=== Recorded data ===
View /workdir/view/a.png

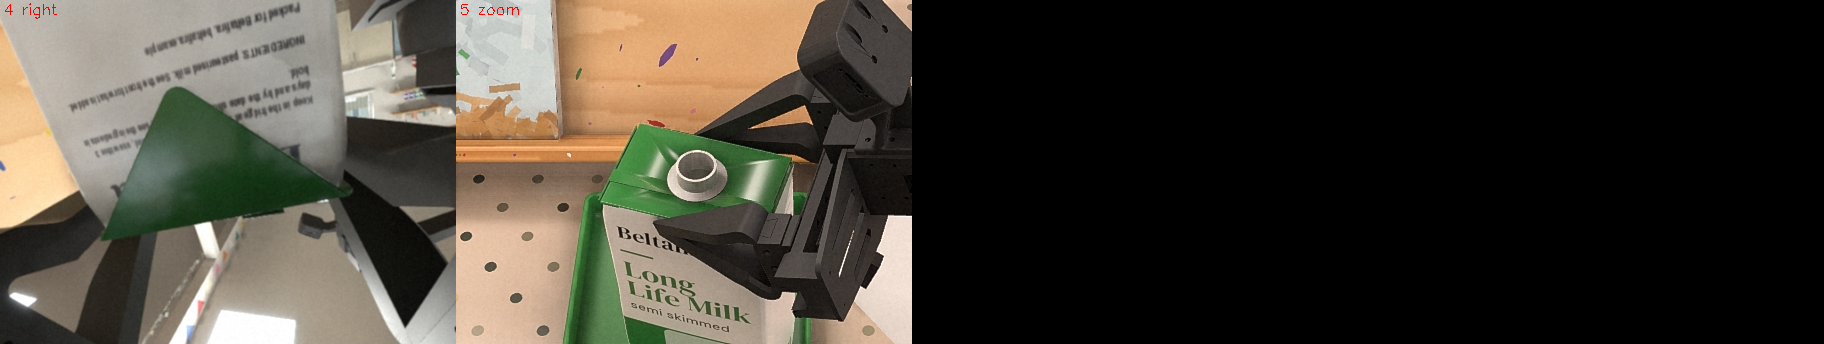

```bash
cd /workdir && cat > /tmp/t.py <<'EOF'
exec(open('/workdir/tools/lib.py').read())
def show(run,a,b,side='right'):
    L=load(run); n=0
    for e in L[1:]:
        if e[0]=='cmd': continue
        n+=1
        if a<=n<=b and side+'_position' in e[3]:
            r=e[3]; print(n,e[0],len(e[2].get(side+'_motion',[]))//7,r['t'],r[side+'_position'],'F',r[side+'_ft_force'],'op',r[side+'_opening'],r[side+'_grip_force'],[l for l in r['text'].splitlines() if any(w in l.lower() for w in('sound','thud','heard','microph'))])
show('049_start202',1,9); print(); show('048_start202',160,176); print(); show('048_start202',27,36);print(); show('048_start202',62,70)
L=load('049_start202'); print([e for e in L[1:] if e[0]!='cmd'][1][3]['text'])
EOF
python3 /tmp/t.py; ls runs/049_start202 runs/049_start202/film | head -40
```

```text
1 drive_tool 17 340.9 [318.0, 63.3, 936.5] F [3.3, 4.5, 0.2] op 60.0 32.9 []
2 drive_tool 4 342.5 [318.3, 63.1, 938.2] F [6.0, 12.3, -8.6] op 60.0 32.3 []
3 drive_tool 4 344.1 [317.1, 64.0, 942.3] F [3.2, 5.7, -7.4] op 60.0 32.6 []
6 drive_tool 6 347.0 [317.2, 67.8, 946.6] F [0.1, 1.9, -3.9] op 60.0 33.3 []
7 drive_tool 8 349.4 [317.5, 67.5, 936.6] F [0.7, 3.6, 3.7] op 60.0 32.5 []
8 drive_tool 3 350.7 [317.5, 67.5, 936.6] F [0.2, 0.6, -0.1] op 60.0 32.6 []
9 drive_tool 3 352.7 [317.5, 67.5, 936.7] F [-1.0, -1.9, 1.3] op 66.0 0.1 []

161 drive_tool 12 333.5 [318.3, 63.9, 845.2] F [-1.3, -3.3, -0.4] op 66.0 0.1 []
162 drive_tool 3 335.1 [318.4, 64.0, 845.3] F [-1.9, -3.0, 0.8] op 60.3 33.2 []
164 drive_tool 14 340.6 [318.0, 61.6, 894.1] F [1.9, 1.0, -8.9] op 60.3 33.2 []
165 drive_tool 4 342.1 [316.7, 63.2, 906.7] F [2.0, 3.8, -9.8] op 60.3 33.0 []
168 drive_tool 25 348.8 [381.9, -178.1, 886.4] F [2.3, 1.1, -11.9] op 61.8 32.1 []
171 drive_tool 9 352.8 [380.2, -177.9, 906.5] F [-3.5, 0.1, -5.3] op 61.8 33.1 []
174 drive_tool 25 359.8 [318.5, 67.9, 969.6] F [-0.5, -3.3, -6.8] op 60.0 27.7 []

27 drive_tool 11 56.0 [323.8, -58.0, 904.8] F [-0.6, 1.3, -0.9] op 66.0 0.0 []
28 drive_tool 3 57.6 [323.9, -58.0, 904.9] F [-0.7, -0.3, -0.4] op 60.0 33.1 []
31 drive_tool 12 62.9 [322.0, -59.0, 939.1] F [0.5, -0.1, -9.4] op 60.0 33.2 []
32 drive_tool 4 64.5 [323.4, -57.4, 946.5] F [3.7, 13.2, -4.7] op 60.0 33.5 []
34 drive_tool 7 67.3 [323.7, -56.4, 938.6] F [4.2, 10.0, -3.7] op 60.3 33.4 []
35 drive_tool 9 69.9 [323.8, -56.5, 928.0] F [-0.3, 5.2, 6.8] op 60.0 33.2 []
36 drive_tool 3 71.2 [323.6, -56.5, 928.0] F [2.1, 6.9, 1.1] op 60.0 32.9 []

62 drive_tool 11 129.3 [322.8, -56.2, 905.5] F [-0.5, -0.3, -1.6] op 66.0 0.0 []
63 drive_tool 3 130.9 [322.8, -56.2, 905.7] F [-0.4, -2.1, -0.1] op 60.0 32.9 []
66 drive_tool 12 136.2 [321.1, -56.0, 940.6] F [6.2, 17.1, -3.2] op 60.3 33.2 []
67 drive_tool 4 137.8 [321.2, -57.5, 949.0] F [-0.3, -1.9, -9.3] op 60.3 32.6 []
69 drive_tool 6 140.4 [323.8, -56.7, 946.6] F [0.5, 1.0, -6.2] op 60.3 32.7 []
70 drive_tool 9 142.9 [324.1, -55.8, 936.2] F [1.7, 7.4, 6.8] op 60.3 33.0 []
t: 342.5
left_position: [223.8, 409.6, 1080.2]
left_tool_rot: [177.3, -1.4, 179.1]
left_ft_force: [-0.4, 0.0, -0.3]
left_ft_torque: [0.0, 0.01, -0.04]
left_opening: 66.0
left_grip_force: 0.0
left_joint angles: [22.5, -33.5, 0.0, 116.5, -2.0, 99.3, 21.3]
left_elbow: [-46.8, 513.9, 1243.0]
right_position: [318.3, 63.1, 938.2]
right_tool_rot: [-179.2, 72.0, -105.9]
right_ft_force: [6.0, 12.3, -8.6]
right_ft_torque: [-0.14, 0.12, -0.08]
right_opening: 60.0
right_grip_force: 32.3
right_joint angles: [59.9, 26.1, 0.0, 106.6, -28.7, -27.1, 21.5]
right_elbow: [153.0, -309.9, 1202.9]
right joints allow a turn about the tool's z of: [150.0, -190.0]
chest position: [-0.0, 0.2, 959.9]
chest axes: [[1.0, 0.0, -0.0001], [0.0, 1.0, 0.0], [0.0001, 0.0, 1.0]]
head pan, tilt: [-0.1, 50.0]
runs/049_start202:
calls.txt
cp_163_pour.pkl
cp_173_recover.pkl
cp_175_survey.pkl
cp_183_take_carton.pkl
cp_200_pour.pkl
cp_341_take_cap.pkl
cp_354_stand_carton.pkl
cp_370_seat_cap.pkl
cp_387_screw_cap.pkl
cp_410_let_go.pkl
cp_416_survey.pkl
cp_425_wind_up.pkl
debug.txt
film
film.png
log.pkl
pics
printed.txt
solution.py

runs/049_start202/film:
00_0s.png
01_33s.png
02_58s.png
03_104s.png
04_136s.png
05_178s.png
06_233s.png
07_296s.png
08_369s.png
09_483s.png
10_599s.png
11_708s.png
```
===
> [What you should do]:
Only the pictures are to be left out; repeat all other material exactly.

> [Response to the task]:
View /workdir/view/a.png


```bash
cd /workdir && cat > /tmp/t.py <<'EOF'
exec(open('/workdir/tools/lib.py').read())
def show(run,a,b,side='right'):
    L=load(run); n=0
    for e in L[1:]:
        if e[0]=='cmd': continue
        n+=1
        if a<=n<=b and side+'_position' in e[3]:
            r=e[3]; print(n,e[0],len(e[2].get(side+'_motion',[]))//7,r['t'],r[side+'_position'],'F',r[side+'_ft_force'],'op',r[side+'_opening'],r[side+'_grip_force'],[l for l in r['text'].splitlines() if any(w in l.lower() for w in('sound','thud','heard','microph'))])
show('049_start202',1,9); print(); show('048_start202',160,176); print(); show('048_start202',27,36);print(); show('048_start202',62,70)
L=load('049_start202'); print([e for e in L[1:] if e[0]!='cmd'][1][3]['text'])
EOF
python3 /tmp/t.py; ls runs/049_start202 runs/049_start202/film | head -40
```

```text
1 drive_tool 17 340.9 [318.0, 63.3, 936.5] F [3.3, 4.5, 0.2] op 60.0 32.9 []
2 drive_tool 4 342.5 [318.3, 63.1, 938.2] F [6.0, 12.3, -8.6] op 60.0 32.3 []
3 drive_tool 4 344.1 [317.1, 64.0, 942.3] F [3.2, 5.7, -7.4] op 60.0 32.6 []
6 drive_tool 6 347.0 [317.2, 67.8, 946.6] F [0.1, 1.9, -3.9] op 60.0 33.3 []
7 drive_tool 8 349.4 [317.5, 67.5, 936.6] F [0.7, 3.6, 3.7] op 60.0 32.5 []
8 drive_tool 3 350.7 [317.5, 67.5, 936.6] F [0.2, 0.6, -0.1] op 60.0 32.6 []
9 drive_tool 3 352.7 [317.5, 67.5, 936.7] F [-1.0, -1.9, 1.3] op 66.0 0.1 []

161 drive_tool 12 333.5 [318.3, 63.9, 845.2] F [-1.3, -3.3, -0.4] op 66.0 0.1 []
162 drive_tool 3 335.1 [318.4, 64.0, 845.3] F [-1.9, -3.0, 0.8] op 60.3 33.2 []
164 drive_tool 14 340.6 [318.0, 61.6, 894.1] F [1.9, 1.0, -8.9] op 60.3 33.2 []
165 drive_tool 4 342.1 [316.7, 63.2, 906.7] F [2.0, 3.8, -9.8] op 60.3 33.0 []
168 drive_tool 25 348.8 [381.9, -178.1, 886.4] F [2.3, 1.1, -11.9] op 61.8 32.1 []
171 drive_tool 9 352.8 [380.2, -177.9, 906.5] F [-3.5, 0.1, -5.3] op 61.8 33.1 []
174 drive_tool 25 359.8 [318.5, 67.9, 969.6] F [-0.5, -3.3, -6.8] op 60.0 27.7 []

27 drive_tool 11 56.0 [323.8, -58.0, 904.8] F [-0.6, 1.3, -0.9] op 66.0 0.0 []
28 drive_tool 3 57.6 [323.9, -58.0, 904.9] F [-0.7, -0.3, -0.4] op 60.0 33.1 []
31 drive_tool 12 62.9 [322.0, -59.0, 939.1] F [0.5, -0.1, -9.4] op 60.0 33.2 []
32 drive_tool 4 64.5 [323.4, -57.4, 946.5] F [3.7, 13.2, -4.7] op 60.0 33.5 []
34 drive_tool 7 67.3 [323.7, -56.4, 938.6] F [4.2, 10.0, -3.7] op 60.3 33.4 []
35 drive_tool 9 69.9 [323.8, -56.5, 928.0] F [-0.3, 5.2, 6.8] op 60.0 33.2 []
36 drive_tool 3 71.2 [323.6, -56.5, 928.0] F [2.1, 6.9, 1.1] op 60.0 32.9 []

62 drive_tool 11 129.3 [322.8, -56.2, 905.5] F [-0.5, -0.3, -1.6] op 66.0 0.0 []
63 drive_tool 3 130.9 [322.8, -56.2, 905.7] F [-0.4, -2.1, -0.1] op 60.0 32.9 []
66 drive_tool 12 136.2 [321.1, -56.0, 940.6] F [6.2, 17.1, -3.2] op 60.3 33.2 []
67 drive_tool 4 137.8 [321.2, -57.5, 949.0] F [-0.3, -1.9, -9.3] op 60.3 32.6 []
69 drive_tool 6 140.4 [323.8, -56.7, 946.6] F [0.5, 1.0, -6.2] op 60.3 32.7 []
70 drive_tool 9 142.9 [324.1, -55.8, 936.2] F [1.7, 7.4, 6.8] op 60.3 33.0 []
t: 342.5
left_position: [223.8, 409.6, 1080.2]
left_tool_rot: [177.3, -1.4, 179.1]
left_ft_force: [-0.4, 0.0, -0.3]
left_ft_torque: [0.0, 0.01, -0.04]
left_opening: 66.0
left_grip_force: 0.0
left_joint angles: [22.5, -33.5, 0.0, 116.5, -2.0, 99.3, 21.3]
left_elbow: [-46.8, 513.9, 1243.0]
right_position: [318.3, 63.1, 938.2]
right_tool_rot: [-179.2, 72.0, -105.9]
right_ft_force: [6.0, 12.3, -8.6]
right_ft_torque: [-0.14, 0.12, -0.08]
right_opening: 60.0
right_grip_force: 32.3
right_joint angles: [59.9, 26.1, 0.0, 106.6, -28.7, -27.1, 21.5]
right_elbow: [153.0, -309.9, 1202.9]
right joints allow a turn about the tool's z of: [150.0, -190.0]
chest position: [-0.0, 0.2, 959.9]
chest axes: [[1.0, 0.0, -0.0001], [0.0, 1.0, 0.0], [0.0001, 0.0, 1.0]]
head pan, tilt: [-0.1, 50.0]
runs/049_start202:
calls.txt
cp_163_pour.pkl
cp_173_recover.pkl
cp_175_survey.pkl
cp_183_take_carton.pkl
cp_200_pour.pkl
cp_341_take_cap.pkl
cp_354_stand_carton.pkl
cp_370_seat_cap.pkl
cp_387_screw_cap.pkl
cp_410_let_go.pkl
cp_416_survey.pkl
cp_425_wind_up.pkl
debug.txt
film
film.png
log.pkl
pics
printed.txt
solution.py

runs/049_start202/film:
00_0s.png
01_33s.png
02_58s.png
03_104s.png
04_136s.png
05_178s.png
06_233s.png
07_296s.png
08_369s.png
09_483s.png
10_599s.png
11_708s.png
```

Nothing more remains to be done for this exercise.